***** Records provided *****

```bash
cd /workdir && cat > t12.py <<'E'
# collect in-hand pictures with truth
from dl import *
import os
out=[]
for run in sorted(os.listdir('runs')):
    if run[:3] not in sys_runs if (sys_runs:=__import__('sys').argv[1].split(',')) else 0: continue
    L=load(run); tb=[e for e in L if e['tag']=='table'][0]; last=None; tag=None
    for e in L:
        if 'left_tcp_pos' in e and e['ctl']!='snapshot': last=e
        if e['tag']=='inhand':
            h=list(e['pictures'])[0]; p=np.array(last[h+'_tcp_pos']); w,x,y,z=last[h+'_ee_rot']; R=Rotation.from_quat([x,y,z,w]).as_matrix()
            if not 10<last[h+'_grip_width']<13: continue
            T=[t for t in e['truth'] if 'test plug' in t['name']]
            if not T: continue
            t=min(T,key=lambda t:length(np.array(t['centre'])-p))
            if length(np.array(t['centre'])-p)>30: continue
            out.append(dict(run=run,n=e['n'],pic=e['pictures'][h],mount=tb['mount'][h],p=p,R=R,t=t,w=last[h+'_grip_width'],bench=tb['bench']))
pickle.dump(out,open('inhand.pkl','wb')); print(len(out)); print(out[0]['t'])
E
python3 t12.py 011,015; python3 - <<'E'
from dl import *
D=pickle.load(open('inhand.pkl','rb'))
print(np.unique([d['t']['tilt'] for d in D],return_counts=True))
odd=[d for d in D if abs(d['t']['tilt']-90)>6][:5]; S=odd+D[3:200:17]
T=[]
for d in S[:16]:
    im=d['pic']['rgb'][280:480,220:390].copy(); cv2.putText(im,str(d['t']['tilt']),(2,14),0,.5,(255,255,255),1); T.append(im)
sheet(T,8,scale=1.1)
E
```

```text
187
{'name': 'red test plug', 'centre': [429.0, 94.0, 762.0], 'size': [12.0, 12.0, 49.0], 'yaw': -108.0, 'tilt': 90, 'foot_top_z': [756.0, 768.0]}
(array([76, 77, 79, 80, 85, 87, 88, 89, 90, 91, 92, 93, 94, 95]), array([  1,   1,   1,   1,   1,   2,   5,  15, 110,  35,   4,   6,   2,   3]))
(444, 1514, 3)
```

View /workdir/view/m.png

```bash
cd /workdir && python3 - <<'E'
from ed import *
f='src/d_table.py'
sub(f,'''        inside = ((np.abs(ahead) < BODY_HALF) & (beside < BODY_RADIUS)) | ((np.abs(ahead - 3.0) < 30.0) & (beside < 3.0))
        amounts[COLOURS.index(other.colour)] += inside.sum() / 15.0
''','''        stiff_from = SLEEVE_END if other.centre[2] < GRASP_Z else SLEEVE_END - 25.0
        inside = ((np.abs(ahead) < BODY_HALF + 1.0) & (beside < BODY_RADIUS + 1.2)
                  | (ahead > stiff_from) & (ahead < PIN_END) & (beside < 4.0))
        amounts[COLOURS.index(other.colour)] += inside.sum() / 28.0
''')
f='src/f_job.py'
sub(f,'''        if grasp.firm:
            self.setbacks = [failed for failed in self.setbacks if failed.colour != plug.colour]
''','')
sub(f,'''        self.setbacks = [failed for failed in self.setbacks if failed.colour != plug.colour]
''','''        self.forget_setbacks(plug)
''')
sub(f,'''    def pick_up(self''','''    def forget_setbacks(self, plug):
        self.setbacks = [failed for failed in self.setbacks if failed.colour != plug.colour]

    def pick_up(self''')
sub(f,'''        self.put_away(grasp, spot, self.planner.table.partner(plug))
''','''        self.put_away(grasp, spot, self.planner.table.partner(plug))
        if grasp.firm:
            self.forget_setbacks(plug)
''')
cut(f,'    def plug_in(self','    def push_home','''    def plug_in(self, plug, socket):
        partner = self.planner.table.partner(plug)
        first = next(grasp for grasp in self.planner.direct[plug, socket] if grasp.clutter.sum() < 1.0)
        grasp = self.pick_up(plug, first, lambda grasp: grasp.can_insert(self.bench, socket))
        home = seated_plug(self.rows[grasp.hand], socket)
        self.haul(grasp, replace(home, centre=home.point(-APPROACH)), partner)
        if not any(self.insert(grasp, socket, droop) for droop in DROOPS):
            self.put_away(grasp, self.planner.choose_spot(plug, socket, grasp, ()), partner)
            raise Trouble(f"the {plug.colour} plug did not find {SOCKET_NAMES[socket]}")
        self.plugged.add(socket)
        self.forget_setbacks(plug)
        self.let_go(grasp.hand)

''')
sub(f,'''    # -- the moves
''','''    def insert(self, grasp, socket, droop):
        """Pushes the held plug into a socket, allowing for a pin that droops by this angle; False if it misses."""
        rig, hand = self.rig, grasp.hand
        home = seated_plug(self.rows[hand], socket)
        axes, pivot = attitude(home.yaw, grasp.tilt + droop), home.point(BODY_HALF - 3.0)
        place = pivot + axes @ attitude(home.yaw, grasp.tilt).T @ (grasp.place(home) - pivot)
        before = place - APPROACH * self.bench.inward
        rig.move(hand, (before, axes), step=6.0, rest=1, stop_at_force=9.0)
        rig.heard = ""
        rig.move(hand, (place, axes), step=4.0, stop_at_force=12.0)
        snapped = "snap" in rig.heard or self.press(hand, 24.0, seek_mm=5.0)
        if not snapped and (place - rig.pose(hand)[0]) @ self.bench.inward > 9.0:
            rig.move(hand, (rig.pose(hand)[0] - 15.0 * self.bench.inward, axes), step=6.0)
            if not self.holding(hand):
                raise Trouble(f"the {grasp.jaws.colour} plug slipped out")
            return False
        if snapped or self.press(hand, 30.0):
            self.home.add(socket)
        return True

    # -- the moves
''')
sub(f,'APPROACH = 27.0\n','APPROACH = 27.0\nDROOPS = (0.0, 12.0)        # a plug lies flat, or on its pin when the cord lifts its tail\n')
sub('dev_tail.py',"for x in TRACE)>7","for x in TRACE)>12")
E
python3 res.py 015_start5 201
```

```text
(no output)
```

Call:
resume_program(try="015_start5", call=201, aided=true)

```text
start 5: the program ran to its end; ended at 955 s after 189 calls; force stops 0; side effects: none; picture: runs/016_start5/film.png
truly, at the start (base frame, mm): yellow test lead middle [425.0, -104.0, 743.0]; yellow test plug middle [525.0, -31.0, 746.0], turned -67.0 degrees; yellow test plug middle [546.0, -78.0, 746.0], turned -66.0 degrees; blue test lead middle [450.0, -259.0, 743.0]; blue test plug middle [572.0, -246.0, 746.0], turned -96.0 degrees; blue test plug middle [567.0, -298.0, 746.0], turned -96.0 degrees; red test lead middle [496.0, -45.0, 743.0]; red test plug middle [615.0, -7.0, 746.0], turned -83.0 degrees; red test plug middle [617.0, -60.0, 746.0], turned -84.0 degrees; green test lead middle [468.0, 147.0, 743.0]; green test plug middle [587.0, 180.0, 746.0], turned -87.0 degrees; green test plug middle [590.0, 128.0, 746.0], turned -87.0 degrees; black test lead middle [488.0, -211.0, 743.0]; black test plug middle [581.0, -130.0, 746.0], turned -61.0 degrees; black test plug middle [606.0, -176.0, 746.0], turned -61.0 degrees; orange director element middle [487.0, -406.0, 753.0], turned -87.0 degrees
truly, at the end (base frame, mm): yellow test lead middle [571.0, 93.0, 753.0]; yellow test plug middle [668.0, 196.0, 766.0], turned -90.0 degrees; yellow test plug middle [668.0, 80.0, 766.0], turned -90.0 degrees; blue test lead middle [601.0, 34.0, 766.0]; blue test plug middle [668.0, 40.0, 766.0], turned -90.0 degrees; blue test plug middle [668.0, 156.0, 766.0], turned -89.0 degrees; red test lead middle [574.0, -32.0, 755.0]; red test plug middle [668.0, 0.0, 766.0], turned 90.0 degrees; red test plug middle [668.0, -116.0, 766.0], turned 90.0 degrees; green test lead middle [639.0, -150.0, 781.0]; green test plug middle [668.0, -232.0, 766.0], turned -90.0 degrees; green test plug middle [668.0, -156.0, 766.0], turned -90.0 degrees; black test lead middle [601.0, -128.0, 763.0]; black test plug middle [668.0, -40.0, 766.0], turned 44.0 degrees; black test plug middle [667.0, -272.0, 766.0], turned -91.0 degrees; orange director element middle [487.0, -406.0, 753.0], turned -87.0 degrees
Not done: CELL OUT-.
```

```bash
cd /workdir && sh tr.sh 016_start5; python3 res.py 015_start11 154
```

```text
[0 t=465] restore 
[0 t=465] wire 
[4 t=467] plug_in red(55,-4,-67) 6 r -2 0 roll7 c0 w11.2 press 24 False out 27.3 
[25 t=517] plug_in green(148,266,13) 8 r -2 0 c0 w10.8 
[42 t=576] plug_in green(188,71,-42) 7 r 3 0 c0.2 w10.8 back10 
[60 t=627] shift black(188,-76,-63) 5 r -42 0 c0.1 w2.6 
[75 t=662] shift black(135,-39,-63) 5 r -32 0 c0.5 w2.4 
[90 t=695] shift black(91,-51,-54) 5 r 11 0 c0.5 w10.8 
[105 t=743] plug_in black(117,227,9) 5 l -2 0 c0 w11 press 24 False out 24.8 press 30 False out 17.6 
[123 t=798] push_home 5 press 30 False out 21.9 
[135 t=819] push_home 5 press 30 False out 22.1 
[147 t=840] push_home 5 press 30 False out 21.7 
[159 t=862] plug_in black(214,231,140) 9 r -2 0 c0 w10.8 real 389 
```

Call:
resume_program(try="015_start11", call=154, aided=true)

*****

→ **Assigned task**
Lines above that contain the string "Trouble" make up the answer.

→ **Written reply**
            raise Trouble(f"the {plug.colour} plug did not find {SOCKET_NAMES[socket]}")
                raise Trouble(f"the {grasp.jaws.colour} plug slipped out")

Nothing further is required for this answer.